Affirmed and Opinion Filed December 28, 2022

In The Court of Appeals Fifth District of Texas at Dallas No. 05-21-00758-CV

YVETTE BRANCH, Appellant V. LAURA MCCASKILL, COLDWELL BANKER RESIDENTIAL BROKERAGE COMPANY, AND NRT TEXAS, LLC, Appellees

On Appeal from the 192nd District Court Dallas County, Texas Trial Court Cause No. DC-20-00311

MEMORANDUM OPINION Before Justices Myers, Pedersen, III, and Garcia Opinion by Justice Pedersen, III Appellant challenges the trial court’s judgment awarding attorney’s fees to

appellees.
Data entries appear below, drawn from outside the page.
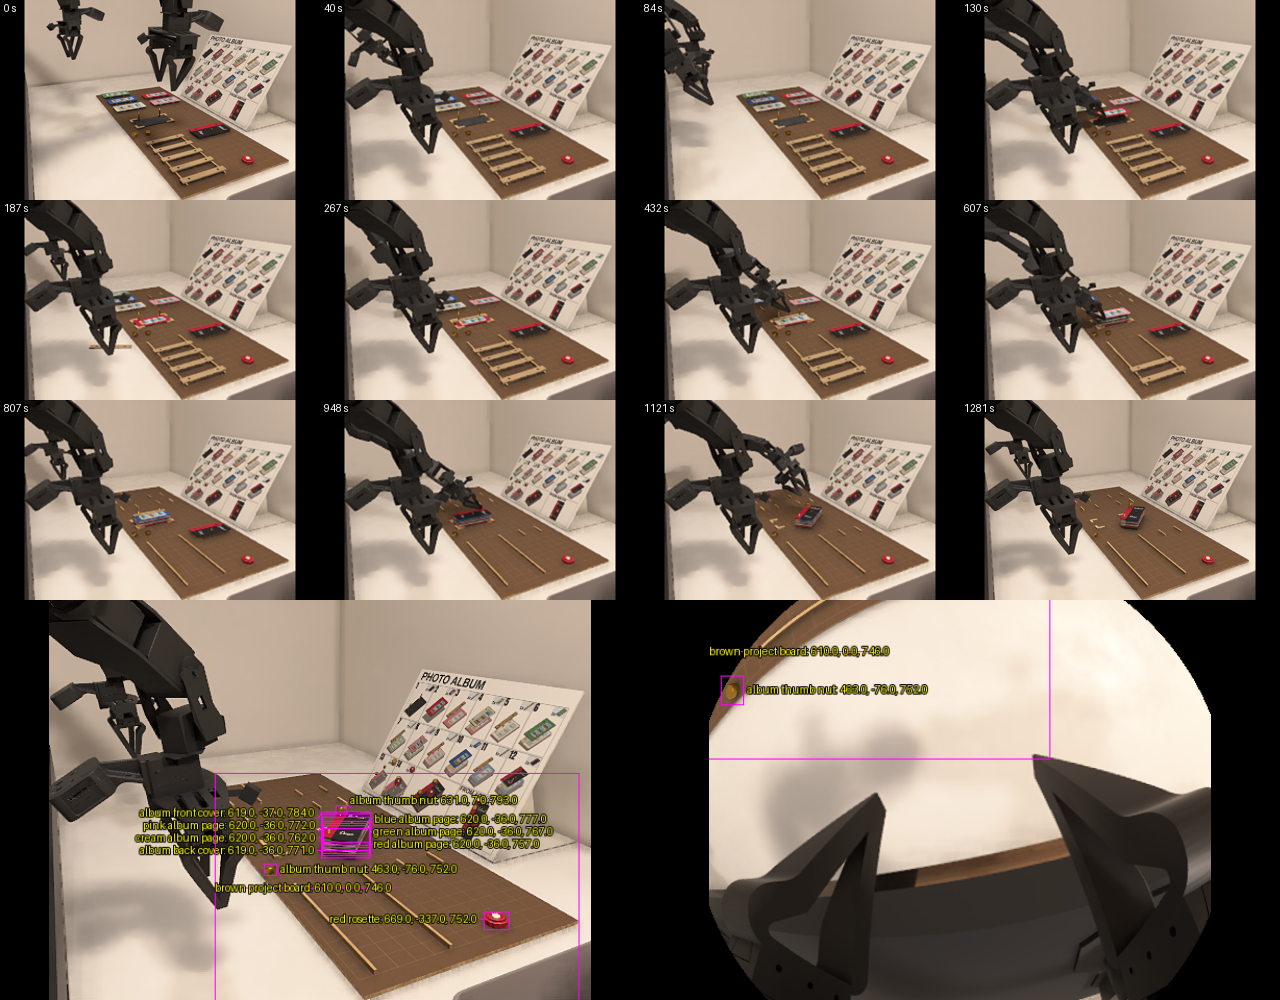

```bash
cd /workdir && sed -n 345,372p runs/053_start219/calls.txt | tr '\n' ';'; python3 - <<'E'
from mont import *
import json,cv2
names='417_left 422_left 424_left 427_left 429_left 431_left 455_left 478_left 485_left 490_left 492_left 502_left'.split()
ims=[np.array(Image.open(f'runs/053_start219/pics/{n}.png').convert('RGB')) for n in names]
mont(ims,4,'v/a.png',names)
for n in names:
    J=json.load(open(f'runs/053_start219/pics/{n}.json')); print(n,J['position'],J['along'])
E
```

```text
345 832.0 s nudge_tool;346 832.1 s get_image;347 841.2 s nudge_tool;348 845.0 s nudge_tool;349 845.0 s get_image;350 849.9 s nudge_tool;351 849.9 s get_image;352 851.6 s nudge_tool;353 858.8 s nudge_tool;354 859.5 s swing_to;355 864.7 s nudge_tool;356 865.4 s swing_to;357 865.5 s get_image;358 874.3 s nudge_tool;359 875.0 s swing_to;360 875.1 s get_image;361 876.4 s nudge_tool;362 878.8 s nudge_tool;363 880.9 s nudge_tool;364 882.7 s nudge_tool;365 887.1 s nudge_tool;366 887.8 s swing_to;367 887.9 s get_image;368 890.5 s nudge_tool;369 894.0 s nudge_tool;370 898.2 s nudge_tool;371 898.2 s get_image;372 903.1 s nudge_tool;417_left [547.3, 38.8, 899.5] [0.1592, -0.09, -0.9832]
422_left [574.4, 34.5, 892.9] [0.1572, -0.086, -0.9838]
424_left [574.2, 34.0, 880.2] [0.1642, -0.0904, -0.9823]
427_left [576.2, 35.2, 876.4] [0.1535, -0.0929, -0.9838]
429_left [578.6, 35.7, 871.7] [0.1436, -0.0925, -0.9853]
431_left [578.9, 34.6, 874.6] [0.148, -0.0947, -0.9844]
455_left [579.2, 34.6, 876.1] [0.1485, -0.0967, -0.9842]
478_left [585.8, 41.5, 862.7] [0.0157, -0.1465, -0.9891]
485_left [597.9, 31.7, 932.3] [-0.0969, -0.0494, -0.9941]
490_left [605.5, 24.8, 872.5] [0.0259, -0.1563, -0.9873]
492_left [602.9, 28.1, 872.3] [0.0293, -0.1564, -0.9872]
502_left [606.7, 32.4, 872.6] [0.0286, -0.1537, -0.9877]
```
The trial court considered evidence of attorney’s fees after having

previously granted motions for summary judgment on the merits in favor of

appellees. Appellant presents three issues here, asserting the trial court erred by

awarding attorney’s fees: (1) pursuant to contract; (2) pursuant to the Texas

Deceptive Trade Practices-Consumer Protection Act (DTPA); and (3) that were not

reasonable and necessary. We overrule appellant’s first and third issues. We need not and do not decide appellant’s second issue. See TEX. R. APP. P. 47.1. We affirm

the trial court’s judgment awarding attorney’s fees to appellees.

Factual background

Non-parties Mathew and Katherine Bergin entered into a “TREC One to Four

Family Residential Contract (Resale)” with appellant Yvette Branch for the sale of

real property. Appellees—Laura McCaskill, Coldwell Banker Residential Brokerage

Company, and NRT Texas, LLC—represented the Bergins in the transaction.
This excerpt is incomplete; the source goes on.